The most vital component of telekinetic batteries is the tube (T) that displays an entire complex of attributes connected with the so-called "reciprocality" and explained in details in subsection LA2.4.1. Both, the operation of the telekinetic battery, as well as parameters of work of this device (e.g. the efficiency) are to depend on the quality of this tube. According to what about this tube is explained in subsection N2.6.3 /?/, it needs to be made from a mixture of salt and mercury inserted into an ampoule of quartz glass and supplied with electrodes on both ends. Salt must be carefully selected, as it must be composed of large, even, and well shaped crystals that are to produce an efficient piezoelectric effect. Furthermore, the purity of salt crystals must be sufficient to reassure the even contact with mercury. Before inserting into the ampoule, salt must be well dried out, e.g. through heating it in an oven, because even a trace addition of water spoils the properties of it. The mutual proportion of the volume of salt and mercury must be carefully selected, because the tube filled with this mixture in a static state must be a kind of a resistor (not a conductor), although it must also conduct electricity (i.e. it must not be a resistor with an infinitively large resistance). In fact, as this stems from analyses of the attributes of "reciprocality" which are to be supplied by this tube, the higher is the static resistance and the more stable this resistance is, the better is work of this tube (means the resistance of this tube should change only minimally during moving or shaking it). In turn this static resistance is dependent on the ratio of salt to mercury, and also on the quality of contact of electrodes and mercury. After salt and mercury are inserted to the tube and tightly packed in there, the air should be pumped out from the tube to the level of around 50 to 300 [mTorr], while the tube itself should be sealed. Then on the external surface of the tube even coils of resistant wire should be winded, which are to create magnetic field that runs along the axis of this tube. These coils should have a static resistance much higher than the tube itself. Moreover, vital probably is going to be the ratio of the diameter of the tube to the number of coils winded on it (this decides on the penetration of the tube by magnetic field).

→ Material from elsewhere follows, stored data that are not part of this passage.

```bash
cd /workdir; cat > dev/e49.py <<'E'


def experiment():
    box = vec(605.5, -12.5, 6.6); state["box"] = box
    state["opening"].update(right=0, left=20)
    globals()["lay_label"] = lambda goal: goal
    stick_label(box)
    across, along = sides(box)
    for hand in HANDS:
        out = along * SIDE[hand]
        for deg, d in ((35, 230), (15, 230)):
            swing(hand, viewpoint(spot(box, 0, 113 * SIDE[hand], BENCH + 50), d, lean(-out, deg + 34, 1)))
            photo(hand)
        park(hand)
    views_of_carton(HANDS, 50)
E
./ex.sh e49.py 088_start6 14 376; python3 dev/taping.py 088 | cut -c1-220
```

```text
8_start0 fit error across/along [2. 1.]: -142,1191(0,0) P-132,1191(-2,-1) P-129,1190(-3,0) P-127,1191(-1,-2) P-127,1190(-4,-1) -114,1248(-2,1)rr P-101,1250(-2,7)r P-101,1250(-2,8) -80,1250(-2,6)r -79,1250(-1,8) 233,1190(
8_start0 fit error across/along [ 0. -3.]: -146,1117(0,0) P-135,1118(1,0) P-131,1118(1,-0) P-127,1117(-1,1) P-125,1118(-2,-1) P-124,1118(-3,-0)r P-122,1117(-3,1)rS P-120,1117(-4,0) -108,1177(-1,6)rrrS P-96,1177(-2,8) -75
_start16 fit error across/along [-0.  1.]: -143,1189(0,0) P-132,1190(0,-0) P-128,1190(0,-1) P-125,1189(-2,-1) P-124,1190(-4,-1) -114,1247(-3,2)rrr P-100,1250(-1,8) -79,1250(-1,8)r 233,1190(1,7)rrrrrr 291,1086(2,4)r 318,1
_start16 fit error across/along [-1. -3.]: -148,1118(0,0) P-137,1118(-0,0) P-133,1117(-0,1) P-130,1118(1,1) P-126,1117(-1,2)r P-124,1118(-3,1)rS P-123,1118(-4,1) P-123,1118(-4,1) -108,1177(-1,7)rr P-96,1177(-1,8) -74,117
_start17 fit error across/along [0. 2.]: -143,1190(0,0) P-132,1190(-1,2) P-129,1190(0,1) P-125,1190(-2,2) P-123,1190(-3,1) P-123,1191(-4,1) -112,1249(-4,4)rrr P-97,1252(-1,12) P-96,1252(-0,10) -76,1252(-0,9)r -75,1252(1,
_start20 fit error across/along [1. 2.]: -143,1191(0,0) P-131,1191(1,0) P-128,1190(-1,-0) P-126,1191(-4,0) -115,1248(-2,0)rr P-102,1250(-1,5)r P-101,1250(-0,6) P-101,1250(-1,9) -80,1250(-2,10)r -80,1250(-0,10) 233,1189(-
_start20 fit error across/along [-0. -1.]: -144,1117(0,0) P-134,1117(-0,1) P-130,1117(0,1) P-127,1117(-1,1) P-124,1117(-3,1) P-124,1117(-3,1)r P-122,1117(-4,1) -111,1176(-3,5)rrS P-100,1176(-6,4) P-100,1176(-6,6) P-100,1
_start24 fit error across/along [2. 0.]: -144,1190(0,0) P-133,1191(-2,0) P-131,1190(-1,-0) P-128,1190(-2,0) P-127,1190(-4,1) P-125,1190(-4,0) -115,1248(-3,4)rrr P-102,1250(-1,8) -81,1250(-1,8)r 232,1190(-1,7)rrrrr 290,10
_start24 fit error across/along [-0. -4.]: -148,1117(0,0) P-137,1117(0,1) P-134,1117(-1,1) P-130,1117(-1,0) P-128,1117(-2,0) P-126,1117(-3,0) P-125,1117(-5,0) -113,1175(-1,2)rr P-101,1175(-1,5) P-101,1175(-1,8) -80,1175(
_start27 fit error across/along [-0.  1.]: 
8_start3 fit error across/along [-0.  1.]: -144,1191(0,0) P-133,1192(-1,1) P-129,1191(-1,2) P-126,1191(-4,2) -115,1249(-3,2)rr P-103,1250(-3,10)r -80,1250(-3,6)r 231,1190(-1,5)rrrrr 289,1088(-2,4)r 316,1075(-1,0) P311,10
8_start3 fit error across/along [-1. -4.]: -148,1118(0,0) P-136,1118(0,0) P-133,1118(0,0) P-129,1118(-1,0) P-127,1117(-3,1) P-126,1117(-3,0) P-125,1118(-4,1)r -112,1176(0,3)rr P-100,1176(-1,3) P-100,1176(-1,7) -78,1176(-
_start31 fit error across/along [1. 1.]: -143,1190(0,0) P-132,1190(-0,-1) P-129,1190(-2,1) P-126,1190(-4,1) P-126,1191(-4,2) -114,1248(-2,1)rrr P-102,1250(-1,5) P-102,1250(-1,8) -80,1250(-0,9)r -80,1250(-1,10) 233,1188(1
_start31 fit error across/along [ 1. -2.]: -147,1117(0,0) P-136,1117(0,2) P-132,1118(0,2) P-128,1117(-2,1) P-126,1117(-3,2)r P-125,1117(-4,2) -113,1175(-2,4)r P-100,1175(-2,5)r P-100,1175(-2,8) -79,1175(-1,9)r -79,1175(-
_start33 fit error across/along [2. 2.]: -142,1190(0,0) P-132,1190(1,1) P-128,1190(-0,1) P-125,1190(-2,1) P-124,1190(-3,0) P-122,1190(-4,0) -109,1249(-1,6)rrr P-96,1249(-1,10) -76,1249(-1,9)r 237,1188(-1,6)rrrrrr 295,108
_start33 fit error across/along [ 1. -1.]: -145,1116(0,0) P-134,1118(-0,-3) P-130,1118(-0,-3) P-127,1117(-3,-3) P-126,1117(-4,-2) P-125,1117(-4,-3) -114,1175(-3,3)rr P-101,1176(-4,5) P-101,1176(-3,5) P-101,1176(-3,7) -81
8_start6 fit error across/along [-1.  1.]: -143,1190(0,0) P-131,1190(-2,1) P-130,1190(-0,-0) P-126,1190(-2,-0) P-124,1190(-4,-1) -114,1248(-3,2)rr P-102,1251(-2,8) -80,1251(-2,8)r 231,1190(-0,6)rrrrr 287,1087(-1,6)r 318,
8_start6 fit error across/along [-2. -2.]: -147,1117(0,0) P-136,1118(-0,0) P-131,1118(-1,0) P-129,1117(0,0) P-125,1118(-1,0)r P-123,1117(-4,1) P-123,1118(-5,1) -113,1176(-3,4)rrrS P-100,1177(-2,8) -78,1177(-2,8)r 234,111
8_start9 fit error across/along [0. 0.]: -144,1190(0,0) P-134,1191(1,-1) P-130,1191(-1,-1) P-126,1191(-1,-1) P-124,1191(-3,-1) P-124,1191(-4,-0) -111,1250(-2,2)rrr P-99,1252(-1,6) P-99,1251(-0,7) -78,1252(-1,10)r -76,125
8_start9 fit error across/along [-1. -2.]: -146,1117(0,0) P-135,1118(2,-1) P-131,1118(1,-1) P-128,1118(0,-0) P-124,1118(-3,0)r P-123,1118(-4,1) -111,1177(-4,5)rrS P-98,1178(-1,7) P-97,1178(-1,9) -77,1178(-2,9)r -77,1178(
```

Another vital components of the battery are deflecting inductors "I1" and "I2", means coils winded on permanent magnets of preferably rounded cross section. In these inductors important is their inductivity and coefficient of deformation of current pulses. The inductivity depends on the number of coils, regular winding of these coils, and on packing of subsequent coils. In turn the coefficient of deformation of the current pulses depends on the force of both magnets on which these inductors are winded up.
#6. Take a special care of the OSH (Occupational Safety and Health). During making components of the battery, similarly like in all other steps of this procedure, or in all other research and development activities, special attention of the builder should be directed at safety, at avoiding health hazards, at preventing the research facilities from access by unauthorised people (especially children), at screening against effects of a possible explosion, at readiness in case of a fire or electrocuting, etc. After all, mercury and vapours of it are poisonous, a vacuumed tube may implode at any moment, inductors and exposed wires may electrocute, sharp edges and non-rounded tips may harm someone who falls onto them, ellipsoidal quartz crystal may focus sunrays like a lens and initiate a fire, capacitors charged with electricity may begin to spark and start a fire or electrocute someone, etc.
#7. Assembling the prototype of the telekinetic battery. The aim of this step is to obtain a prototype of the telekinetic battery that later can be subjected to functional experiments. This prototype should not differ too much from the original specification determined by principles of operation of this device (see subsections LA2.4.1 and LA2), for example in the tube (T) should be vacuum of the exactly determined value (so that the next time we repeat this procedure we can select a better value of this vacuum), design and work parameters fulfil the requirement of harmonics, etc.
After this step is completed, we have assembled the complete prototype of a telekinetic battery. But before we subject this prototype to any research, we firstly need to conduct a kind of "quality check", i.e. we need to verify if everything in it is completed and connected in the required manner. For this, for example all electrical connections of the prototype need to be compared to the diagram from Figure LA7. In turn the positions, attributes, and polarities of every component need to be compared to the descriptions from the beginning of chapter N /?/, and also from subsection LA2.4.1. Furthermore, we need to determine (and thoroughly record it into our logbook) all technical details of our prototype, especially such as resistances, directions of winding and polarities (e.g. for inductors and for the tube), number of coils, way of connecting (e.g. which inductor and which side with what), dimensions, frequencies, etc.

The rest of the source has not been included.